When the 2020 presidential primary race began, many Democratic voters worried that if their party nominates a woman, it will be 2016 all over again: a campaign saturated in toxic sexism that ended in a victory for America’s most toxic sexist, a man who became president despite being on tape bragging about his ability to sexually assault women with impunity. The country, they feared, might just not be ready to elect a woman to its highest office.

With the campaign in full swing, those fears have not disappeared, even if they may have diminished a bit. What’s clearer than ever is that given how the two parties are evolving, no matter who the Democratic nominee is, gender will be a critical factor in the outcome of the 2020 election.

But it’s complicated. Let’s start first in North Carolina, where a primary runoff was held Tuesday for a special election to fill the seat of the late Rep.

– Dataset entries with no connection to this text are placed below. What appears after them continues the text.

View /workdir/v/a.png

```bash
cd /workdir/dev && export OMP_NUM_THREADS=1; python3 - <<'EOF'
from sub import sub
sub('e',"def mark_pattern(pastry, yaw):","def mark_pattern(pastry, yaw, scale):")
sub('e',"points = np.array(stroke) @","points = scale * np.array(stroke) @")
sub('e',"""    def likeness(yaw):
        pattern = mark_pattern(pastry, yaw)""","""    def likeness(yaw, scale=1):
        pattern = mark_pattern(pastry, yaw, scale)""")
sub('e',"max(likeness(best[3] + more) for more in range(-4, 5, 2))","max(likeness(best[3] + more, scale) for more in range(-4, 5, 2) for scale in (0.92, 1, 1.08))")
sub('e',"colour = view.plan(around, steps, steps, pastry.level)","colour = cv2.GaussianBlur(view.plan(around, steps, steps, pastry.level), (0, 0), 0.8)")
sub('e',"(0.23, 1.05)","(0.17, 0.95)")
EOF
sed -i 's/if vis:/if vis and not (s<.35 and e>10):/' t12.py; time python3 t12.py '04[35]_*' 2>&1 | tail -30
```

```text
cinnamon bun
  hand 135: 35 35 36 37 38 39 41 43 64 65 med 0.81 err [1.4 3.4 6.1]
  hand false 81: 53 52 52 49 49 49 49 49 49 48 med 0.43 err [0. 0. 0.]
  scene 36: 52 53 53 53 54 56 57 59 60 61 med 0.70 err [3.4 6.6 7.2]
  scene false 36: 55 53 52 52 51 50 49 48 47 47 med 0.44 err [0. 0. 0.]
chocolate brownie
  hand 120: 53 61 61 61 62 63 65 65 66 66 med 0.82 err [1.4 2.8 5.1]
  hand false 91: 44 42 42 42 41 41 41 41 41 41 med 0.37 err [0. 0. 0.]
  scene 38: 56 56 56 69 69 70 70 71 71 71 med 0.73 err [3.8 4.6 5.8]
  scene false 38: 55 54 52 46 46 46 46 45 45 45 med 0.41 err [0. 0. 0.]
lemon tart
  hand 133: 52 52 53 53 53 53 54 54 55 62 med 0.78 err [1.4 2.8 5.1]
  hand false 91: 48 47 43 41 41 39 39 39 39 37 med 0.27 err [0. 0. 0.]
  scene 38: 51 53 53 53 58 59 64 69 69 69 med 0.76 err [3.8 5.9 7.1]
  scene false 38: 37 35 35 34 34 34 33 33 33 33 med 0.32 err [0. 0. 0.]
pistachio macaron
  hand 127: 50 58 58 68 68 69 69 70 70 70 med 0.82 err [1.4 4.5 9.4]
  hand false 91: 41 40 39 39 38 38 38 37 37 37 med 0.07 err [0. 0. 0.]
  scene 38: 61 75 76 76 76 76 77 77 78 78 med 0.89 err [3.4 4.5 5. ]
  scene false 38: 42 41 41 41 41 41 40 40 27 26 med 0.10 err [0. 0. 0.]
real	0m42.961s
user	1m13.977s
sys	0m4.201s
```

Walter B. Jones (R), in a solidly Republican district. Those concerned about the increasingly male face of the GOP invested time and money in the candidacy of Joan Perry, who got trounced by Greg Murphy, a state representative.

As Julie Hirschfeld Davis of the New York Times reported from North Carolina, Perry ran into a suspicion that despite the extremely conservative stances she took on issues, “maybe because she’s a woman she might not be as hard-line as I want her to be," as Davis put it, characterizing the views of GOP voters.

So with Perry’s loss, the number of Republican women in the House will stay at an incredible 13, out of 197 Republicans. In other words, the House GOP caucus is 93 percent male. Republicans do only slightly better in the Senate, where their caucus is 85 percent male (the figures for Democrats are 62 and 64 percent male, respectively).

Plenty of Republicans are concerned that this dynamic affects how the party is perceived when it comes to competitive elections: Women struggle to win Republican primaries, leaving the face of the party almost entirely male, and combined with the positions the party takes, such as its unceasing efforts to outlaw abortion, it ends up sending a message of unremitting hostility to women. As Rep. Liz Cheney (R-Wyo.) said in response to Perry’s loss, “We have to work very hard as Republicans to convince more women to run for office, but also to convince more women to vote for us.”

But when they don’t — and when the party is led by President Trump — voters (both women and men) begin to see the entire GOP as sexist. As political scientist Brain Schaffner argues, based on an analysis of 2016 and 2018 voting patterns:

In 2018, Republican House candidates were penalized by voters who don’t hold sexist views in a way they were not in 2016. And [Trump’s] rhetoric does not appear to be winning the party any new supporters to make up for those losses ... the data here suggest that after two years as president, Trump’s sexism has begun to become part of the Republican Party’s branding for GOP House candidates.

But the picture is even more complicated, because it isn’t only Republicans who hold sexist beliefs. As Schaffner and Sam Luks explain in The Post, about a quarter of Democratic voters hold beliefs they categorize as “hostile sexism” based on answers to survey questions asking respondents whether they agree with statements such as “Most women fail to appreciate all that men do for them” and “Women seek to gain power by getting control over men.” And those beliefs have a strong effect on which presidential candidate they’re supporting, at least so far:

Among the least sexist voters, [Joe] Biden and [Sen. Elizabeth] Warren are neck-and-neck; among the most sexist Democratic primary voters, Biden is preferred by as much as a four-to-one margin. Warren’s support drops from nearly 30 percent among the least sexist voters to less than 10 percent among those who are most sexist. Harris’s support drops from around 15 percent among the least sexist voters to less than 5 percent among those who are most sexist.

That doesn’t mean that the female candidates are doomed, just that it’s one factor hurting them and helping the male candidates. Nor does it mean that even the most sexist Democratic voters won’t support their party’s candidate in the general election if she’s a woman; party identity will be the most powerful force at play, probably overwhelming every other consideration.

But here’s what we know: Gender is going to be a critical factor in both the primaries and the general election in 2020. It will make it harder for a woman to become the Democratic nominee, not only because of a certain degree of sexism among Democratic voters but also because of the perception that the wider electorate is sexist and therefore nominating a man is a safer choice.

That perception may be right, or it may be wrong. We can’t be sure yet because we don’t know exactly what the general election will be like. The dynamics will change depending on which man or woman faces off against Trump. Trump himself may do more or less to emphasize his own misogyny. Other issues could become more important.

But it does seem clear that the gender gap is only growing bigger. In 2016 it was the highest in history: Trump won men’s votes by 11 points (52-41), while Hillary Clinton won women’s votes by 15 points (54-39). What has happened since then? More women have come forward to accuse the president of sexual assault, the GOP became more male in its public face, we had the battle over Brett M. Kavanaugh’s Supreme Court nomination, Republicans got closer than ever to overturning Roe v. Wade (and might succeed before November 2020) and six Democratic women ran for president.

That’s a recipe for a general election in which questions of gender and sexism matter more than ever. Especially if the Democratic nominee is a woman, but even if it’s a man.